Хотя, нет, припоминаю, всё было не совсем так: ушел я один, потому что меня ждала дома жена Лена и дочка Ритуля, а Васька остался – получать дивиденды с «Молитвы», потому что его ждала дома только сиамская кошка.

Чюрлёнис помер, потому что у него отказали почки. Про почки врачи сообразили слишком поздно, потому что пытались лечить зрение. Мы потом вспоминали, что по ночам в командировках Серега громко вскрикивал во сне, пугая соседей по гостиничному номеру – наверное, от боли. Отец Чюрлёниса все-таки справился со своей болезнью, но Серега остался бояться, что папа помрет, и пил, не переставая, – потому и умер раньше своего отца. Говорили, что это какая-то почечная гипертония с прыжками давления.
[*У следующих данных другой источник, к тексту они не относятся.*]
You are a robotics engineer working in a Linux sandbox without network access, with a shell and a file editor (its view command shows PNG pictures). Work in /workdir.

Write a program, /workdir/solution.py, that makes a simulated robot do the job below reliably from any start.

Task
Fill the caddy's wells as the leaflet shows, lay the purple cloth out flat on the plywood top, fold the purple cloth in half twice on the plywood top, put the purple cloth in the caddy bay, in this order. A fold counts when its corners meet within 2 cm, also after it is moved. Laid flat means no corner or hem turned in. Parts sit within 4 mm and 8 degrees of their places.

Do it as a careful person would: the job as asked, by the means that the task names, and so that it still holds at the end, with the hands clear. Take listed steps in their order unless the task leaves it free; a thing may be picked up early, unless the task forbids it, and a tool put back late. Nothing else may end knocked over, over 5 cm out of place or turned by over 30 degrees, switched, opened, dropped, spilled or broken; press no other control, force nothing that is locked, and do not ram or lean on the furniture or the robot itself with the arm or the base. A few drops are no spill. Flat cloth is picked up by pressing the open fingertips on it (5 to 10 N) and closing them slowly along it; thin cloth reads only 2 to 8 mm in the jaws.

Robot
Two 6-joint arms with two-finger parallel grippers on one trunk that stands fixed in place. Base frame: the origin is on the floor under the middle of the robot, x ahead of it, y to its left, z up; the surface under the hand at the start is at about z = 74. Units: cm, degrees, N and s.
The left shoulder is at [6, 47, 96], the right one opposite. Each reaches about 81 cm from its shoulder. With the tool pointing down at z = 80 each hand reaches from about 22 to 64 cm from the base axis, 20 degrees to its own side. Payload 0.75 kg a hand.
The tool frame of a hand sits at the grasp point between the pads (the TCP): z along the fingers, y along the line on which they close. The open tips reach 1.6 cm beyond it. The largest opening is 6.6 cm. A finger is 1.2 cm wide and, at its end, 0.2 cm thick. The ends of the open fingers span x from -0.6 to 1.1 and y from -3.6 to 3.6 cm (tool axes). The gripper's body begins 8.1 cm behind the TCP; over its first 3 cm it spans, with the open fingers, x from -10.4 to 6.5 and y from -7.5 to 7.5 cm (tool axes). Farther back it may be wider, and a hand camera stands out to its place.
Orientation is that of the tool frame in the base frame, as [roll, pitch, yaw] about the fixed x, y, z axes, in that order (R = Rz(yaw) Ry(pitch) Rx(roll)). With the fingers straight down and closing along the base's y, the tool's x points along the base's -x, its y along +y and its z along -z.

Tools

Может, и правда.

Интересно, что было бы, если бы Серёга ничего не боялся?

Кто знает?

Я теперь сам – как знак вопроса.

Глава 6. «Зеленый фургон»

В детстве у человека нет ни организма, ни здоровья, – они у него появляются с возрастом, а в старости только и остаются что организм да здоровье.

В своей книге «Тетива» Виктор Шкловский написал такие удивительные слова: «Карнавал был местом, где все люди получали права шутов и дураков: говорить правду. Сказанное на карнавале как бы ничего не значит, оно как бы не обидно». Скажу по этому поводу так: Одесса – это карнавал в квадрате: там все врут, когда говорят правду!

Вы встречали когда-нибудь неблагодарного или бескорыстного одессита? Уверяю вас, такого не существует. В одесском словаре на букву «бэ» нет слова «бескорыстие». На «бэ» там стоит только «благодарность». Есть редкие бескорыстные исключения, – в семье не без урода! – но они лишь подтверждают правило и не попадают в словарь одесского языка.

Одессит всегда готов прийти на помощь ближнему или хотя бы оказать ему услугу, даже когда его об этом не просят!

Когда одесситу делают одолжение, он почти автоматически бросается узнавать, что он в ответ может сделать для своего благодетеля. Когда же он сам собирается воспользоваться чьими-то серьезными услугами, он, прежде всего, выясняет, в чем нуждается этот человек, и предлагает ему свою помощь. Тупица, который не отблагодарил своего благодетеля более одного раза, выпадает из числа знакомых последнего.